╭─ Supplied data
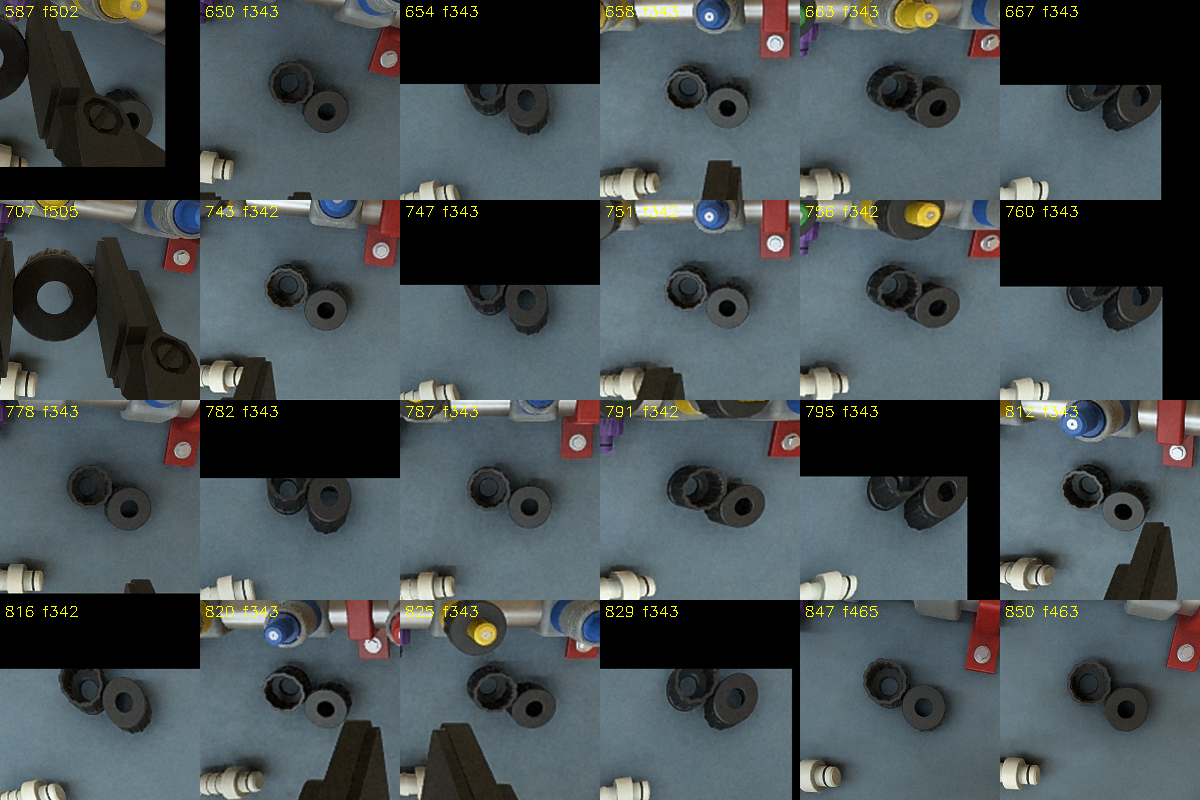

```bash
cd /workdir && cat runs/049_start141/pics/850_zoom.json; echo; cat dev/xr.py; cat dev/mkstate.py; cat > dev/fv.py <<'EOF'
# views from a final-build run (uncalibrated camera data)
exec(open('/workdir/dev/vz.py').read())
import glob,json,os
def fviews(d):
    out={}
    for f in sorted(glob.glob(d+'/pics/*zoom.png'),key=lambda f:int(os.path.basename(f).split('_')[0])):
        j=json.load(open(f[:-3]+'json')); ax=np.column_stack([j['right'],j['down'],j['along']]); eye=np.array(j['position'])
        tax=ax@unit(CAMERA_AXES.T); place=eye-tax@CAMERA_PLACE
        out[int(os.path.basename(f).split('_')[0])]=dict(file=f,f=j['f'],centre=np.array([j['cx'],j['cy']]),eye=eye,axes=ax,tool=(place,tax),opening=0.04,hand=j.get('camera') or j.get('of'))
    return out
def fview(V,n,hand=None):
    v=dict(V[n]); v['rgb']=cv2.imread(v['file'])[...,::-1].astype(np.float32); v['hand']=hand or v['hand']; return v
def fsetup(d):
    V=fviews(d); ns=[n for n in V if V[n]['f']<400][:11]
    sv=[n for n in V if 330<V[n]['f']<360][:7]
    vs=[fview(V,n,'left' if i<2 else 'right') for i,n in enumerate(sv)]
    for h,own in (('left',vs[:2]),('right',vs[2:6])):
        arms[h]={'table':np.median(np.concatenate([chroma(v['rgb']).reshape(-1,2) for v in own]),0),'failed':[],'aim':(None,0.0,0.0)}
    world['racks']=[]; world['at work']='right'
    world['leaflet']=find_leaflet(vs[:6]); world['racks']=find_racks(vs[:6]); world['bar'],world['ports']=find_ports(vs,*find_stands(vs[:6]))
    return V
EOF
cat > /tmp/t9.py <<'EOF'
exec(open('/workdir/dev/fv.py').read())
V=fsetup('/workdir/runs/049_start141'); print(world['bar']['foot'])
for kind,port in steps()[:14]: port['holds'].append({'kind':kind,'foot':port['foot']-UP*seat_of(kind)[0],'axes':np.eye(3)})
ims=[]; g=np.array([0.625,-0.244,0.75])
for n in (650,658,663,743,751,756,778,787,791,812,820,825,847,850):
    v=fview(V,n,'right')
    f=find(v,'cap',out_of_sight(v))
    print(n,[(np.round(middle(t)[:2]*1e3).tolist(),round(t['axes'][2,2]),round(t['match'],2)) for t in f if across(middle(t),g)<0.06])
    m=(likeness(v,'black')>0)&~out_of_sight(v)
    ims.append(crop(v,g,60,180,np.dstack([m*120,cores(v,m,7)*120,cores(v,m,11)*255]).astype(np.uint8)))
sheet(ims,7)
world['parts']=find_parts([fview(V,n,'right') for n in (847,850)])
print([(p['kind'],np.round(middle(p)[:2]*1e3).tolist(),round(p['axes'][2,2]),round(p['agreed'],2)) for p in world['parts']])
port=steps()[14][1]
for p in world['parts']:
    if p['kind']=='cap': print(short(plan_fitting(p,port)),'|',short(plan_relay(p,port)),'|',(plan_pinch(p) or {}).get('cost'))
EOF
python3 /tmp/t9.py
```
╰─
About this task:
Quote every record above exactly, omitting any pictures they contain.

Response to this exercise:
```bash
cd /workdir && cat runs/049_start141/pics/850_zoom.json; echo; cat dev/xr.py; cat dev/mkstate.py; cat > dev/fv.py <<'EOF'
# views from a final-build run (uncalibrated camera data)
exec(open('/workdir/dev/vz.py').read())
import glob,json,os
def fviews(d):
    out={}
    for f in sorted(glob.glob(d+'/pics/*zoom.png'),key=lambda f:int(os.path.basename(f).split('_')[0])):
        j=json.load(open(f[:-3]+'json')); ax=np.column_stack([j['right'],j['down'],j['along']]); eye=np.array(j['position'])
        tax=ax@unit(CAMERA_AXES.T); place=eye-tax@CAMERA_PLACE
        out[int(os.path.basename(f).split('_')[0])]=dict(file=f,f=j['f'],centre=np.array([j['cx'],j['cy']]),eye=eye,axes=ax,tool=(place,tax),opening=0.04,hand=j.get('camera') or j.get('of'))
    return out
def fview(V,n,hand=None):
    v=dict(V[n]); v['rgb']=cv2.imread(v['file'])[...,::-1].astype(np.float32); v['hand']=hand or v['hand']; return v
def fsetup(d):
    V=fviews(d); ns=[n for n in V if V[n]['f']<400][:11]
    sv=[n for n in V if 330<V[n]['f']<360][:7]
    vs=[fview(V,n,'left' if i<2 else 'right') for i,n in enumerate(sv)]
    for h,own in (('left',vs[:2]),('right',vs[2:6])):
        arms[h]={'table':np.median(np.concatenate([chroma(v['rgb']).reshape(-1,2) for v in own]),0),'failed':[],'aim':(None,0.0,0.0)}
    world['racks']=[]; world['at work']='right'
    world['leaflet']=find_leaflet(vs[:6]); world['racks']=find_racks(vs[:6]); world['bar'],world['ports']=find_ports(vs,*find_stands(vs[:6]))
    return V
EOF
cat > /tmp/t9.py <<'EOF'
exec(open('/workdir/dev/fv.py').read())
V=fsetup('/workdir/runs/049_start141'); print(world['bar']['foot'])
for kind,port in steps()[:14]: port['holds'].append({'kind':kind,'foot':port['foot']-UP*seat_of(kind)[0],'axes':np.eye(3)})
ims=[]; g=np.array([0.625,-0.244,0.75])
for n in (650,658,663,743,751,756,778,787,791,812,820,825,847,850):
    v=fview(V,n,'right')
    f=find(v,'cap',out_of_sight(v))
    print(n,[(np.round(middle(t)[:2]*1e3).tolist(),round(t['axes'][2,2]),round(t['match'],2)) for t in f if across(middle(t),g)<0.06])
    m=(likeness(v,'black')>0)&~out_of_sight(v)
    ims.append(crop(v,g,60,180,np.dstack([m*120,cores(v,m,7)*120,cores(v,m,11)*255]).astype(np.uint8)))
sheet(ims,7)
world['parts']=find_parts([fview(V,n,'right') for n in (847,850)])
print([(p['kind'],np.round(middle(p)[:2]*1e3).tolist(),round(p['axes'][2,2]),round(p['agreed'],2)) for p in world['parts']])
port=steps()[14][1]
for p in world['parts']:
    if p['kind']=='cap': print(short(plan_fitting(p,port)),'|',short(plan_relay(p,port)),'|',(plan_pinch(p) or {}).get('cost'))
EOF
python3 /tmp/t9.py
```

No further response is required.